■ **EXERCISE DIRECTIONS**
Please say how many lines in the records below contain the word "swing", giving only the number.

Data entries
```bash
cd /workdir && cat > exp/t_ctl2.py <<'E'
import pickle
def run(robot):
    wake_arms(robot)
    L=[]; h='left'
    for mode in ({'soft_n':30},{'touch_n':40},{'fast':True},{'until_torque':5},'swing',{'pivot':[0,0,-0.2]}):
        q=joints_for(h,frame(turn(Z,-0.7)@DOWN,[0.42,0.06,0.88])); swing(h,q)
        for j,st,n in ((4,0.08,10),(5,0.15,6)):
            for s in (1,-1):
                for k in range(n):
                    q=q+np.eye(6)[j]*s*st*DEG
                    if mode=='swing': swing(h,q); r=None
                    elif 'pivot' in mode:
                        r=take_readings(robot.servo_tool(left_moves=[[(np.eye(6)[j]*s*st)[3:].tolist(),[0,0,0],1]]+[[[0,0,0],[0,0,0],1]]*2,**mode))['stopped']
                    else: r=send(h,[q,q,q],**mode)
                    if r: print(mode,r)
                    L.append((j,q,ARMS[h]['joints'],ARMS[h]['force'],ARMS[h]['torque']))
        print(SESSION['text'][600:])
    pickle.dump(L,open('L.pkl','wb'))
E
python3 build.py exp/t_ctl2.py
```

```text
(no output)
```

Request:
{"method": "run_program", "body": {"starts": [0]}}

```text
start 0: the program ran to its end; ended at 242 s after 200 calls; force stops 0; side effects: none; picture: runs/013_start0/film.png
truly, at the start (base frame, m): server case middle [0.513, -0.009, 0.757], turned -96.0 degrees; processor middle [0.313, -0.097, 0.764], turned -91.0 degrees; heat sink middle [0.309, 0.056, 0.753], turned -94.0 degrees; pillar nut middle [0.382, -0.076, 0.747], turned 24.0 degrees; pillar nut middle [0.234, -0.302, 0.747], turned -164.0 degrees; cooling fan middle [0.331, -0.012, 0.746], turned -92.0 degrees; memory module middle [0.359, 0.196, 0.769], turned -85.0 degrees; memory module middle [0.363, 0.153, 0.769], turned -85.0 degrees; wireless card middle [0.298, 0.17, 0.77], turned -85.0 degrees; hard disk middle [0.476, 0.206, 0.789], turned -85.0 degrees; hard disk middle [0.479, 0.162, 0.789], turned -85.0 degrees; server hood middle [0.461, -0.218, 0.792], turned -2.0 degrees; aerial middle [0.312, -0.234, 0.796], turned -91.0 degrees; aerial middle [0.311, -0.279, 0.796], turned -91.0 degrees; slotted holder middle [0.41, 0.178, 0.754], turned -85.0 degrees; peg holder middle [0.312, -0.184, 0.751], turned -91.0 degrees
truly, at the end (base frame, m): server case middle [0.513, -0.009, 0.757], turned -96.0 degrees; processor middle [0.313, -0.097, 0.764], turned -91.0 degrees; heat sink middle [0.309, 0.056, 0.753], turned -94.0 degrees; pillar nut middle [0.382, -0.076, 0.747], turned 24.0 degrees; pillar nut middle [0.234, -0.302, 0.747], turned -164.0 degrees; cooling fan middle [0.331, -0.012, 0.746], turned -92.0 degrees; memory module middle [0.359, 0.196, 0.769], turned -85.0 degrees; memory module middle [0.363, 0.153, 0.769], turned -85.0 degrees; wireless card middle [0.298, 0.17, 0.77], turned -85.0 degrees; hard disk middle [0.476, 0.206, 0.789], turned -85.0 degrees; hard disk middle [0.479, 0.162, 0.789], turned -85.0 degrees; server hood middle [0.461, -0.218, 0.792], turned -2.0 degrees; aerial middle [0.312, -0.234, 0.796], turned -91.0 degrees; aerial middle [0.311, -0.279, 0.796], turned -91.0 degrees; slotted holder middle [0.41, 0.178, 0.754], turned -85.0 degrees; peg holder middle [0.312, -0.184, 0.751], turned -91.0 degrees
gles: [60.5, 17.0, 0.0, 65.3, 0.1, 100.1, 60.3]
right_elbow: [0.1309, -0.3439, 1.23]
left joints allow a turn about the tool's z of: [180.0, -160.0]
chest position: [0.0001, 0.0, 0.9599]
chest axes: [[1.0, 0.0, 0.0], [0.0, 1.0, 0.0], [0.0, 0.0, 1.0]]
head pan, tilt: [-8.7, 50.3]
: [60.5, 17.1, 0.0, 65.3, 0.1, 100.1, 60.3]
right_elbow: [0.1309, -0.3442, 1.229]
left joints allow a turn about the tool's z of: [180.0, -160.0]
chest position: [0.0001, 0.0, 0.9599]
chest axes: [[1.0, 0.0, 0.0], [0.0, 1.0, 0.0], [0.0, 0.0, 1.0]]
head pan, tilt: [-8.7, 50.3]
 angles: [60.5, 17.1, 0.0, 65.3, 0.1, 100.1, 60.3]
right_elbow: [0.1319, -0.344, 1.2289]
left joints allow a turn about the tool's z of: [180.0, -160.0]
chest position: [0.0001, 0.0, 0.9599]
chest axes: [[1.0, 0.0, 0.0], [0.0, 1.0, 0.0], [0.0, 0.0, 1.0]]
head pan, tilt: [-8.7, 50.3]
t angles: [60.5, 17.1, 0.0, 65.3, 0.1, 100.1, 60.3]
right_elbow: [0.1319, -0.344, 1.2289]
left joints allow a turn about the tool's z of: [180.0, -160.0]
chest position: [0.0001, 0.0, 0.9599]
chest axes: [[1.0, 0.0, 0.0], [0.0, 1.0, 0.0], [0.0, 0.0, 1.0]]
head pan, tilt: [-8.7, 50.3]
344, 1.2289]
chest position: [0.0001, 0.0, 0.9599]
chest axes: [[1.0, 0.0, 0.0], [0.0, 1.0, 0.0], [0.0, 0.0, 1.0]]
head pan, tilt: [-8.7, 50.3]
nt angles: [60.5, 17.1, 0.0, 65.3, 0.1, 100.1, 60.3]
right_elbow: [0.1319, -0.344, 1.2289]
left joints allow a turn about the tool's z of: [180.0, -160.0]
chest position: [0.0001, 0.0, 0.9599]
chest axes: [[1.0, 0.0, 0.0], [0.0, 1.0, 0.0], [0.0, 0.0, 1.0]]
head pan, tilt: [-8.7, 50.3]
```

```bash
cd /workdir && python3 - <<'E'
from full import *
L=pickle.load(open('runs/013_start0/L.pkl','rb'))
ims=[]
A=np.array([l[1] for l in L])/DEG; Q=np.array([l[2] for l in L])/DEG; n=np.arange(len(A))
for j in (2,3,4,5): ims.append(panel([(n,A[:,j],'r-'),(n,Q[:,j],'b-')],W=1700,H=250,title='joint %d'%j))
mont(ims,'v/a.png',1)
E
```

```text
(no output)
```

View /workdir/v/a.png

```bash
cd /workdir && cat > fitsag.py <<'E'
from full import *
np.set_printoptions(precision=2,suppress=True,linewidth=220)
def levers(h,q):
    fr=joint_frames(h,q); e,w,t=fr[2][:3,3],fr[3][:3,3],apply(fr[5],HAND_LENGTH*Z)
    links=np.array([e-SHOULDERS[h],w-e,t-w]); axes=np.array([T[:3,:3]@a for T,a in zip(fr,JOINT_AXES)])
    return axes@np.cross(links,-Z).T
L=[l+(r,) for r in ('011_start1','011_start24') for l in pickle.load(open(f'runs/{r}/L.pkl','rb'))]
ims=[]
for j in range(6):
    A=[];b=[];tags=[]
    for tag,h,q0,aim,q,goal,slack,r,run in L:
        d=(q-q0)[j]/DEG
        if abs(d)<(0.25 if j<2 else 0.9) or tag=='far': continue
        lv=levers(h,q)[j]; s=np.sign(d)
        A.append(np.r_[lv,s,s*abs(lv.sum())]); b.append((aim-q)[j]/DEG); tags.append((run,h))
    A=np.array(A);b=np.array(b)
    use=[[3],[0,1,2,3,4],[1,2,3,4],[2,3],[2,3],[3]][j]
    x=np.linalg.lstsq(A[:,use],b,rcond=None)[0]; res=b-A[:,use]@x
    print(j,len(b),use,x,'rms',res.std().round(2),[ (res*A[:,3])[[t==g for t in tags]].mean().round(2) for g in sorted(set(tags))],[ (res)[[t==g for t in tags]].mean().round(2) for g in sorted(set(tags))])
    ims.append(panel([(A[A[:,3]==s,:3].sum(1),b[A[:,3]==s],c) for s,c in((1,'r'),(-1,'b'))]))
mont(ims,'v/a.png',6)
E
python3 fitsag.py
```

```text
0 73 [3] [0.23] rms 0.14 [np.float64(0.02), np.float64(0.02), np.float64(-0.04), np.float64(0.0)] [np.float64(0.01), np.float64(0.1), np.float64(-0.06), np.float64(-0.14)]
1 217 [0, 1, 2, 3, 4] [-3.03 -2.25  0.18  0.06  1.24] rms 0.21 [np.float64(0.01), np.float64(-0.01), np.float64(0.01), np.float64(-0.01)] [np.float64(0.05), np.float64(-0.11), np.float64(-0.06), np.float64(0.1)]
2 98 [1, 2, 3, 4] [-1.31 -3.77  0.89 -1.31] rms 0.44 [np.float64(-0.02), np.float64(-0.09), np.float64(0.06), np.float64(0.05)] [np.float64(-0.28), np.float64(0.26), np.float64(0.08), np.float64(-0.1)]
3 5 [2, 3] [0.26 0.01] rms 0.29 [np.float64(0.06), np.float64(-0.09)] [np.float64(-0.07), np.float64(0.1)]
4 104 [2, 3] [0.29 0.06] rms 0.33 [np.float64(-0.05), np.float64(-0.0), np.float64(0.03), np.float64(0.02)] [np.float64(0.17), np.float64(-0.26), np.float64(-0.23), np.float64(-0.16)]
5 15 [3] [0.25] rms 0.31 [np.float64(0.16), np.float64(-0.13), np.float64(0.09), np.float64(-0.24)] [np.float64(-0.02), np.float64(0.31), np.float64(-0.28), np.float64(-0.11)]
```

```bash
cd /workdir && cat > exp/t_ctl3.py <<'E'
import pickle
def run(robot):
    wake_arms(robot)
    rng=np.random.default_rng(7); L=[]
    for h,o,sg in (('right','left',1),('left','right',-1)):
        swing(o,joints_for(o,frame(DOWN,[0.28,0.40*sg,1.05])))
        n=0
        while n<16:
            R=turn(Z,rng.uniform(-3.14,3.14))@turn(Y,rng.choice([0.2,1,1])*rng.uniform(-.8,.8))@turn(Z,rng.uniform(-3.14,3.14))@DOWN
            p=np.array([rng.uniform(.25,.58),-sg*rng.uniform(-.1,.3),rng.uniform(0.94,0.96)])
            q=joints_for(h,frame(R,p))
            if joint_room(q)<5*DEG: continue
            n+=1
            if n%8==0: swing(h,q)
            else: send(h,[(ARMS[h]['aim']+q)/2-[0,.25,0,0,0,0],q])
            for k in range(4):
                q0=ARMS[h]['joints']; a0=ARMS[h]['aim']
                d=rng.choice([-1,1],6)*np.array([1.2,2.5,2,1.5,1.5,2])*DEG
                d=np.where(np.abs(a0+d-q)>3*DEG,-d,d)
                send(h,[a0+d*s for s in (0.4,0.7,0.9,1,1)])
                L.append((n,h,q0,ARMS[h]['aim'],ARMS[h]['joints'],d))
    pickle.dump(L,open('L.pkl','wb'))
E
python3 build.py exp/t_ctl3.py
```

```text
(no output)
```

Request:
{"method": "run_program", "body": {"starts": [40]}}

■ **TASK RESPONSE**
5